IMPORTANT: The 3D Viewer utilizes extensive amounts of radar elevation data to create true 3D imagery. The computational complexity of this function requires considerable computer resources. Depending upon your system resources, it may take a while to get your results. Attempting to use the 3D Viewer on a computer with a severe lack of system resources may overtax and crash the application.
Click to activate the 3D Viewer. The viewer is designed to display the topography of selected portions of the lunar surface in 3D. At activation, several viewing parameters are initialized, and the portion of the lunar surface that is displayed in the map view is also displayed by the 3D Viewer.
The 3D Viewer allows users to independently control the map viewing parameters. By using the controls, it is possible to alter the 3D view in such a way that correspondence with the original map view is lost. Each time the 3D Button (or related menu item) is clicked, the viewing parameters are reset, and correspondence with the primary map is restored.
When the 3D Viewer is first activated, the standard resolution window is the default display. For users with moderate speed computer systems, this is the preferred setting, since it requires the least amount of system resources, and produces results more quickly.
If you own a high speed, computer system, you may prefer working with the high resolution display. At high resolution, the size of the 3D display window is doubled, as is the amount of detail visible in the 3D imagery. To switch to the high resolution display, click the View Menu then click High Resolution. A check mark will appear, and the display window will increase in size. Clicking again, removes the check mark and returns the display to standard resolution.

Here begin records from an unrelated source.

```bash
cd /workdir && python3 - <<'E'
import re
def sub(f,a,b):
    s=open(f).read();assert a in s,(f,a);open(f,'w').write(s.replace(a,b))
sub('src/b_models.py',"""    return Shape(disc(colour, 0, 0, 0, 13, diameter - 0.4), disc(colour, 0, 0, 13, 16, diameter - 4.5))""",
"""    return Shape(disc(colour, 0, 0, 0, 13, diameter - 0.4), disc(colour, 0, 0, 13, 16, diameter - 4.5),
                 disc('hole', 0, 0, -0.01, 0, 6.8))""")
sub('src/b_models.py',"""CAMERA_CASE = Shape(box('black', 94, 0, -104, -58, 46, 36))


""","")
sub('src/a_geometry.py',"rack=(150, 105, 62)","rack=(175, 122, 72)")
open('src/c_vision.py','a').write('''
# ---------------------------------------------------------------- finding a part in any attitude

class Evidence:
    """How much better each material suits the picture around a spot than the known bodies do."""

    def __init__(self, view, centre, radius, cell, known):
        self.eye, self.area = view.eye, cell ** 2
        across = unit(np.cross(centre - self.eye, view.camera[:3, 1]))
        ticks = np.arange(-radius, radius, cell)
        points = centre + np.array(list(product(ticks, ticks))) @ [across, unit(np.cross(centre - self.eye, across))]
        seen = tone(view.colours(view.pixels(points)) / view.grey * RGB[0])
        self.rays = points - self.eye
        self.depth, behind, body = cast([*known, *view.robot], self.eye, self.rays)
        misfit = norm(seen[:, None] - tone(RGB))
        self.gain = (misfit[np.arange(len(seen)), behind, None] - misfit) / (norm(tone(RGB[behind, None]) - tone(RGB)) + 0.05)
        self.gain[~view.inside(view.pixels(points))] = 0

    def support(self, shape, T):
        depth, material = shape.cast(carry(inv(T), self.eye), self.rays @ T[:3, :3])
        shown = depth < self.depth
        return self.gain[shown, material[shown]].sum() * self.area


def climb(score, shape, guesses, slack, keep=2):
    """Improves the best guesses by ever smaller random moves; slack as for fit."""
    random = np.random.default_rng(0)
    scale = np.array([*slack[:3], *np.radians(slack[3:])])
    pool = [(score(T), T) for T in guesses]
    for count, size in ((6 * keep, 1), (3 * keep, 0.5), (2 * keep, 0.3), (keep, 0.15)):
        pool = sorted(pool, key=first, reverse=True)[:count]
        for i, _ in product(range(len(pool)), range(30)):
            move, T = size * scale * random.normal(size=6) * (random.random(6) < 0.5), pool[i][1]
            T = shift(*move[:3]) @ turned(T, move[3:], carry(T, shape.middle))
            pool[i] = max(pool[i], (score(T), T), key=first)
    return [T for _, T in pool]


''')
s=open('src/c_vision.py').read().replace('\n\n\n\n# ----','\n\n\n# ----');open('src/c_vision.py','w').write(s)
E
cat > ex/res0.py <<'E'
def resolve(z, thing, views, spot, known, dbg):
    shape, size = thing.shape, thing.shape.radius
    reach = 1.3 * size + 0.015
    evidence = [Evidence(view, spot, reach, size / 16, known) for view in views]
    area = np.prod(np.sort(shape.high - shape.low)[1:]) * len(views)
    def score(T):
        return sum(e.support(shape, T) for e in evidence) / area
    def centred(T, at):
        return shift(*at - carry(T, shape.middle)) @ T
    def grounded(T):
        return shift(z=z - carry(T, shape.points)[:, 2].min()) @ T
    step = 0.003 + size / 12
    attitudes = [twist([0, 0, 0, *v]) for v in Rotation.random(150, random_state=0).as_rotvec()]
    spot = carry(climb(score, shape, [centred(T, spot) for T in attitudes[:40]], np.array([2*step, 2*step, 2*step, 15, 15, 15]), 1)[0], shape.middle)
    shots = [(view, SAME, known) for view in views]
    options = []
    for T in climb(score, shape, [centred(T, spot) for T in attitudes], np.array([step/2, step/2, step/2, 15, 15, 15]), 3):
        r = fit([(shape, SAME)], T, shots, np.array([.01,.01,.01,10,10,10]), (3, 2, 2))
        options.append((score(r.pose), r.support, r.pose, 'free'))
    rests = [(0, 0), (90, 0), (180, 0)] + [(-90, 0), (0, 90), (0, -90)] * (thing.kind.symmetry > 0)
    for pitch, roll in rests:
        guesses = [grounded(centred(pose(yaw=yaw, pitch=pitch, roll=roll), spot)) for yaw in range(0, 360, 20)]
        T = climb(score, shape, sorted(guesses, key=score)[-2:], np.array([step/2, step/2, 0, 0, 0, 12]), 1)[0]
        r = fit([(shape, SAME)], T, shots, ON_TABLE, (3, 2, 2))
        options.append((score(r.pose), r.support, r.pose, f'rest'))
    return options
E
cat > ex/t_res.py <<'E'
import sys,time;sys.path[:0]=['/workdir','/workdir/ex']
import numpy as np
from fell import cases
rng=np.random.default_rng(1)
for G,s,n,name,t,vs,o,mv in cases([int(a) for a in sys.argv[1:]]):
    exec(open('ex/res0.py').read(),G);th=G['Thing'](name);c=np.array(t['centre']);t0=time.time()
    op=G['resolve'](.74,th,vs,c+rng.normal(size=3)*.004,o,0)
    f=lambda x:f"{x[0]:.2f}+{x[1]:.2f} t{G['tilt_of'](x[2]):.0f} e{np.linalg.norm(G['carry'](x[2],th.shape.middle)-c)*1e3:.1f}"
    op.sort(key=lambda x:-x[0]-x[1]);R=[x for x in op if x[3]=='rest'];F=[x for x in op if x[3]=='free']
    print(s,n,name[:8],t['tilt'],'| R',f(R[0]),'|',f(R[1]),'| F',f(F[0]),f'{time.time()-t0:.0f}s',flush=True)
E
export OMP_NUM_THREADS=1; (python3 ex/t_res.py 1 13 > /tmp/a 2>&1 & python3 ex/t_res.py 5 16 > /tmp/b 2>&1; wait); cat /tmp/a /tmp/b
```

The 3D Viewer utilizes several viewing parameters that directly affect the appearance of the lunar surface being displayed. These parameters are introduced and defined below. There are five distinct viewing parameters, as follows:
· Point-of-View the line of sight from the observer's eye to a point on the lunar surface. That point is always centered in the 3D Viewer window directly below the position of the user.
· Magnification the visual effect due to the distance (along the line of sight) of the observer to the surface of the moon. At the minimum magnification, the greatest possible surface area that can be seen at once a hemisphere is displayed in the 3D Viewer window.
Each time the 3D Button (or menu item) on the map displays tool bar is clicked, the point-of-view, magnification, and orientation are set, so that the 3D Viewer displays roughly the same portion of the lunar surface that is displayed in the map view. (The 3D Viewer always starts out with North Up, regardless of the setting used on the primary map.) On the first click only, the relief exaggeration is set to a default value that is pleasing to the eye, and the visual appearance is set to wire mesh. If 3D Viewer controls are used to change either the relief exaggeration or the visual appearance, these will not be reset on the next click.
In the following example, note the difference in the appearance of Clavius as seen on the primary map, and in the 3D Viewer window. The reason for the difference is that the primary map is showing Clavius as seen from earth (at high magnification), while the 3D Viewer is showing Clavius as seen from directly overhead.
As a result of the proximity of Clavius to the southern limb, the primary map is displaying the crater at a highly oblique angle. You will find that as you zoom in on features that are further from the center of the primary map, the differences between the two views will become increasingly more pronounced.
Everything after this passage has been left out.